Optimizing Busbar Design by Investigating Critical Parameters and Their Influence on Electrical and Thermal Behaviors for Reliable Electric Vehicle Battery Packs.

With the rise of EVs, researchers are focusing on optimizing busbar design to meet the demands of high energy density, fast charging, and compact battery packs. The busbar design starts with selecting the cross-sectional area based on current-carrying capacity and material type. The width matches or exceeds the battery cell terminal size, while the length is optimized based on space constraints. The research also highlights the risk of busbars to oxidation and corrosion, which increases resistance and decreases thermal conductivity for which Plating and coating techniques are applied to improve surface hardness, durability, and thermal conductivity while minimizing heat loss. Using simulations and experimental validation, the study examines three key design parameters: weld diameter, electrical resistance, and contact resistance. A detailed analysis investigates how weld diameter influences electrical resistance and temperature rise, as well as the impact of contact resistance between busbars and battery cell terminals on energy efficiency and thermal behavior.
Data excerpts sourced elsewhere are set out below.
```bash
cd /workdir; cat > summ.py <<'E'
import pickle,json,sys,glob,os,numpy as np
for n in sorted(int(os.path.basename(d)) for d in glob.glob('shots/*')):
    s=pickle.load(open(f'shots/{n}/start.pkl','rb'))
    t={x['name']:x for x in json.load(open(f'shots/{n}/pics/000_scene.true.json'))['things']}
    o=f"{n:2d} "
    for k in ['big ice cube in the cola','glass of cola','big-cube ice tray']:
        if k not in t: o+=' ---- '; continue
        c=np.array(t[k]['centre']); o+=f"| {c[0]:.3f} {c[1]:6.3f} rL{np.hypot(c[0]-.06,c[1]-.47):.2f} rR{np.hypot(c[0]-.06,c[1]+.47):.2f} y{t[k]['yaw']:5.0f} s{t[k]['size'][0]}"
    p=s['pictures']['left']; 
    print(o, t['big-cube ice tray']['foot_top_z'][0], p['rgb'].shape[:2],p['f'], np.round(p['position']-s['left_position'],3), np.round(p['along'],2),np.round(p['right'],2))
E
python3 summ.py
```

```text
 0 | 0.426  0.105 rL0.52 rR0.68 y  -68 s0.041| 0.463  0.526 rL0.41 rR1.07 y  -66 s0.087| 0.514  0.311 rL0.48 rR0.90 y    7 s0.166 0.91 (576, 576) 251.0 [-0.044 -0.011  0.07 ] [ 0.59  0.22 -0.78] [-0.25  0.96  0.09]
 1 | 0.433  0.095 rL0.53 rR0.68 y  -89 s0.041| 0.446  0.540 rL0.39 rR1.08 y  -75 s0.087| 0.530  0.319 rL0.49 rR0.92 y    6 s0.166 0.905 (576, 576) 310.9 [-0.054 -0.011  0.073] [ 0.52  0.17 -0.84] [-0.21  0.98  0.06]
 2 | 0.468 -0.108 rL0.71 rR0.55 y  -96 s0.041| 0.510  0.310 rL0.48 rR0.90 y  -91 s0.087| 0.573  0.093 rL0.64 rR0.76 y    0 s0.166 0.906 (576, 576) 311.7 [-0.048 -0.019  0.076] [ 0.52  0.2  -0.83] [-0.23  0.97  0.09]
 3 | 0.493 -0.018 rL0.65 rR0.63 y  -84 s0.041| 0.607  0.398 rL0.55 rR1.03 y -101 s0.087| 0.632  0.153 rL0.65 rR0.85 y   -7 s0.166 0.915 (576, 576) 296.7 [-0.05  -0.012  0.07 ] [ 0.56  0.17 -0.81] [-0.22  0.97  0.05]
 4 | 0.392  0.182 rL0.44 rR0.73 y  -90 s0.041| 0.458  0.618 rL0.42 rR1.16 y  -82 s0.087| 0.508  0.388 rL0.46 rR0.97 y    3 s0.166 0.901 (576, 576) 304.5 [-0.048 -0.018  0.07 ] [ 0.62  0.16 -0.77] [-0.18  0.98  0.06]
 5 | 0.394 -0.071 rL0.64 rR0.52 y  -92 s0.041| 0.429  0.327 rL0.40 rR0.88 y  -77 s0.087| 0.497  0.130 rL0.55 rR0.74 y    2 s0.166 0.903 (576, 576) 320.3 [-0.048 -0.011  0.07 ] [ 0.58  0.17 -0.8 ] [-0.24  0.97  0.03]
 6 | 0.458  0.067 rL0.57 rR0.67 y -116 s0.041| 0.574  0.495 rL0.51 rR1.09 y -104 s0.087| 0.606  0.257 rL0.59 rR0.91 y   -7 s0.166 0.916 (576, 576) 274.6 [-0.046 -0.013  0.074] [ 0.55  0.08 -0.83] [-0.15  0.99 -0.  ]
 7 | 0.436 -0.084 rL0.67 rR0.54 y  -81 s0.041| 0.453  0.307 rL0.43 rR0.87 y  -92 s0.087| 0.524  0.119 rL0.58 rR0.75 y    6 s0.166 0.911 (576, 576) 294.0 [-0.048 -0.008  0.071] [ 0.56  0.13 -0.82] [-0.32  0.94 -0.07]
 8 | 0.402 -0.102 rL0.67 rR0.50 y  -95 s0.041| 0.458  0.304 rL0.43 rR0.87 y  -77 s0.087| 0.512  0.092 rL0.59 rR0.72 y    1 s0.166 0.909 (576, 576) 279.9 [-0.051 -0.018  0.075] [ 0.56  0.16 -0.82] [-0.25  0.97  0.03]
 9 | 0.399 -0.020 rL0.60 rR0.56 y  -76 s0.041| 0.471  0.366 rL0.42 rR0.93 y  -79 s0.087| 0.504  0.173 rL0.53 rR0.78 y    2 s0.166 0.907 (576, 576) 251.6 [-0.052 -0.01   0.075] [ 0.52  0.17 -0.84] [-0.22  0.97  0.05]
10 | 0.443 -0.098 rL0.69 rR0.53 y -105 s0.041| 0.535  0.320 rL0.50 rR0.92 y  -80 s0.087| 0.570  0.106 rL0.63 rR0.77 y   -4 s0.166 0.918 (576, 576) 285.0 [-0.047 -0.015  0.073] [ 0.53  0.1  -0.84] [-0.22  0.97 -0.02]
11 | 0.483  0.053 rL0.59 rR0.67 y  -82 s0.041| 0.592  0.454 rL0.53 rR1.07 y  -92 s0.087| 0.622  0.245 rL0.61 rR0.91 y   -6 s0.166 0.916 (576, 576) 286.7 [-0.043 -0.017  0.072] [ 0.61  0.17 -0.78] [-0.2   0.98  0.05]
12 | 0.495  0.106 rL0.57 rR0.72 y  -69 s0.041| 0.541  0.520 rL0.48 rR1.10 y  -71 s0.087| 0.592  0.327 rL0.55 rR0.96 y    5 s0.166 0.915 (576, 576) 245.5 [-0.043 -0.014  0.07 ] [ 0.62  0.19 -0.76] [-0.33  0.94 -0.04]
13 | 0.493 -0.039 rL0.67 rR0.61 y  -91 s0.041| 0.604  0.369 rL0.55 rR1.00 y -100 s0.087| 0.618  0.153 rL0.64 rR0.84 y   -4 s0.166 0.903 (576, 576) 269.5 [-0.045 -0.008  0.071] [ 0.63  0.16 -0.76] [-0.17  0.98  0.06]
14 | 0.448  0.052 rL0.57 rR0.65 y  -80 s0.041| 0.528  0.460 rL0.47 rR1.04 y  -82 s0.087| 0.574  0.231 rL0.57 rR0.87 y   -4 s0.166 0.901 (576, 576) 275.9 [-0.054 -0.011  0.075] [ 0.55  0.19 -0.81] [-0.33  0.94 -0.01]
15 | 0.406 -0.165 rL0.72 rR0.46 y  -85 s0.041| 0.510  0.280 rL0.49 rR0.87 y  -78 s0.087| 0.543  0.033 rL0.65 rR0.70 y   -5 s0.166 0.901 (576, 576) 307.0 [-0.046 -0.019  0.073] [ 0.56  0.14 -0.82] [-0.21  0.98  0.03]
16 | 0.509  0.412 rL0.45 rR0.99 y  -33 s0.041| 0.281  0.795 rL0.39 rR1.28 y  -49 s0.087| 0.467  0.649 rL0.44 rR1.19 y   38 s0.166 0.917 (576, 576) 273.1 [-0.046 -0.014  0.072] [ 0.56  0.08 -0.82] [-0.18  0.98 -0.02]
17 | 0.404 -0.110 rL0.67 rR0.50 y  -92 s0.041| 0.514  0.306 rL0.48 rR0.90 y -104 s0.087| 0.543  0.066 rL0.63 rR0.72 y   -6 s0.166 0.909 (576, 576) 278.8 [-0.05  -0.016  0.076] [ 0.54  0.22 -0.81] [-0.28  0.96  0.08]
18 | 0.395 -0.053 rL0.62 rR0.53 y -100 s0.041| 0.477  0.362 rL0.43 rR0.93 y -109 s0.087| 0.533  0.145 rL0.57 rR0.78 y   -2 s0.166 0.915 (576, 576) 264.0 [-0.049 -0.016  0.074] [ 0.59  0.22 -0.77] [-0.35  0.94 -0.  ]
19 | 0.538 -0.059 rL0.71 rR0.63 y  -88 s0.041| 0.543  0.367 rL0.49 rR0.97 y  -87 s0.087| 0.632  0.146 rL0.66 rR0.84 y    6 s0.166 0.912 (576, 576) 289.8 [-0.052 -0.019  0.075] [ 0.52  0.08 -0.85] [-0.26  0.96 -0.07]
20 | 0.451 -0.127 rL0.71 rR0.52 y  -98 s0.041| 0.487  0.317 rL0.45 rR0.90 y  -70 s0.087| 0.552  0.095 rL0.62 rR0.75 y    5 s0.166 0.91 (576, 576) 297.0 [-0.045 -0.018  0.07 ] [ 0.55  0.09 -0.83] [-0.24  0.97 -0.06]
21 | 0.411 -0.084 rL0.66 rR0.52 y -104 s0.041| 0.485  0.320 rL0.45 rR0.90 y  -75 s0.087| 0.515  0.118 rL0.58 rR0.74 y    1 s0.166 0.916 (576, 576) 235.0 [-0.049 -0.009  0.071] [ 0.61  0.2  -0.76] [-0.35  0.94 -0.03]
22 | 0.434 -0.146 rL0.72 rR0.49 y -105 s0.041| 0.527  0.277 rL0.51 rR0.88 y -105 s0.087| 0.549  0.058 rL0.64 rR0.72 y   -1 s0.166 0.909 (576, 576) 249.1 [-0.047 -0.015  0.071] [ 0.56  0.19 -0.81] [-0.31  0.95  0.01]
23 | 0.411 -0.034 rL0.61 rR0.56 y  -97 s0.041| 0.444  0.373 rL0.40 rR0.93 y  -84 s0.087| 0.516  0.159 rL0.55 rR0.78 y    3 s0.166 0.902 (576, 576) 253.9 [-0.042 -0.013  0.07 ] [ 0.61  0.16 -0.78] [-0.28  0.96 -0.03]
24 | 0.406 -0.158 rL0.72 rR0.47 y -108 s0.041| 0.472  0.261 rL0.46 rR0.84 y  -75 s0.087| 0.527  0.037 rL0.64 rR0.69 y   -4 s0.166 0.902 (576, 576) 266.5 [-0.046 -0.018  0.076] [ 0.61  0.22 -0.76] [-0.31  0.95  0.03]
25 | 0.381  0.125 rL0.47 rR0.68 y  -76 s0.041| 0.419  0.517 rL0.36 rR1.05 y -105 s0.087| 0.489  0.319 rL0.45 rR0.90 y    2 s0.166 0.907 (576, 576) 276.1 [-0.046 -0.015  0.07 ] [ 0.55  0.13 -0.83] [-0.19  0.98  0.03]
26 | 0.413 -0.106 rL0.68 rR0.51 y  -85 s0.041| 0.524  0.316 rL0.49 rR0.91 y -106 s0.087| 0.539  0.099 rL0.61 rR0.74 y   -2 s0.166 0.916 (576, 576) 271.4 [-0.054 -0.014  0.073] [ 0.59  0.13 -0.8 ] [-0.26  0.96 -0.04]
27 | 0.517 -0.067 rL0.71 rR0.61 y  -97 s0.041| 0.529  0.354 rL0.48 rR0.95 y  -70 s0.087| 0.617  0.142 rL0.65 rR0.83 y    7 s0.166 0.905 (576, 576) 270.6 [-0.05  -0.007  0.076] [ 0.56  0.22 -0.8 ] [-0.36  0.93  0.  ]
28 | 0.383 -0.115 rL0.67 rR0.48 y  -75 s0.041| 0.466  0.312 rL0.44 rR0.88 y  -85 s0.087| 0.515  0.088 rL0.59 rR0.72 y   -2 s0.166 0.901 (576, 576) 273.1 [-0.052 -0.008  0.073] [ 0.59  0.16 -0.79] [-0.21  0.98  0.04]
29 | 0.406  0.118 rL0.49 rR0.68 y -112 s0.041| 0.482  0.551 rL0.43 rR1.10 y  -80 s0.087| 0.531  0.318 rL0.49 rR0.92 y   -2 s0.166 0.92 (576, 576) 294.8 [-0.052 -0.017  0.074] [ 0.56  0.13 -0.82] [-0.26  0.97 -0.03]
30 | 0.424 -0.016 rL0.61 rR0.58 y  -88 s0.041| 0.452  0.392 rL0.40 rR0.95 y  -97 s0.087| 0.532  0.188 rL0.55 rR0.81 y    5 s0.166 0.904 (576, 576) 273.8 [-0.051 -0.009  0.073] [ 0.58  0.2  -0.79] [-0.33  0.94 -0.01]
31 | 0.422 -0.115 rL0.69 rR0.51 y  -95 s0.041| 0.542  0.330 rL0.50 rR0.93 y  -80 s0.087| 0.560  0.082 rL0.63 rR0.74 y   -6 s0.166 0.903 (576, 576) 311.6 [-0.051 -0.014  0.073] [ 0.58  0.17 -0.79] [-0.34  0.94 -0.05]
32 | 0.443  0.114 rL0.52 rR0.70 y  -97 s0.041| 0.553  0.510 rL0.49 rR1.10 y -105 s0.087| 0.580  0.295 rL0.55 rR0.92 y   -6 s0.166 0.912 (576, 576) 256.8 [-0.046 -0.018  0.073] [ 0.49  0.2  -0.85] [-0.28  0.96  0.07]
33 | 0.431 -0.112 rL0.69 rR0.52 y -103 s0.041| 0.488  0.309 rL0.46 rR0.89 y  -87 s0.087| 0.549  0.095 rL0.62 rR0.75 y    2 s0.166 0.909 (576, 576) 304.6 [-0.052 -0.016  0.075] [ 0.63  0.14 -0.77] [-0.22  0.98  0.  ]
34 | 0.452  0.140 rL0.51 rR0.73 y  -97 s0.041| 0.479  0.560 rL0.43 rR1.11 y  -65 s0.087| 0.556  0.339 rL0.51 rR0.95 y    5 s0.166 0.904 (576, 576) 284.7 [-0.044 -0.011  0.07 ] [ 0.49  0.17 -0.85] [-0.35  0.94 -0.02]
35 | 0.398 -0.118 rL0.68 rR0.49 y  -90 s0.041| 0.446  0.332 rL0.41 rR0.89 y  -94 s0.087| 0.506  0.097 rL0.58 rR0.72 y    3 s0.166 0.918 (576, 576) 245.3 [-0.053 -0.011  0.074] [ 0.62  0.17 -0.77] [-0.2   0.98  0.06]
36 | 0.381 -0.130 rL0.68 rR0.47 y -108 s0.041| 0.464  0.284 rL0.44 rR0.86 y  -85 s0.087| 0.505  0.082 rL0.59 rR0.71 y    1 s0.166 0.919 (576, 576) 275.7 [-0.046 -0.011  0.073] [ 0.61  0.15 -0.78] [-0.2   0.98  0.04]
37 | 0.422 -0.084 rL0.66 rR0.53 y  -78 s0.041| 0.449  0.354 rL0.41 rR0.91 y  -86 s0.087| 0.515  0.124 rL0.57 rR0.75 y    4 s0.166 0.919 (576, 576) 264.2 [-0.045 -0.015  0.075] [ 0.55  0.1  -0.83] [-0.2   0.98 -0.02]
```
The above parameters if not designed & optimized properly may create a bottleneck in achieving higher performance which cells can deliver but will be restricted because of uneven current distribution, higher heat generation and busbar temperature exceeding the limiting values. This makes busbar a critical component in battery pack design for achieving desired performance as well as reducing safety concerns. This study highlights the importance of optimized busbar design in creating safer, more efficient, and reliable EV battery packs, addressing key thermal and electrical challenges.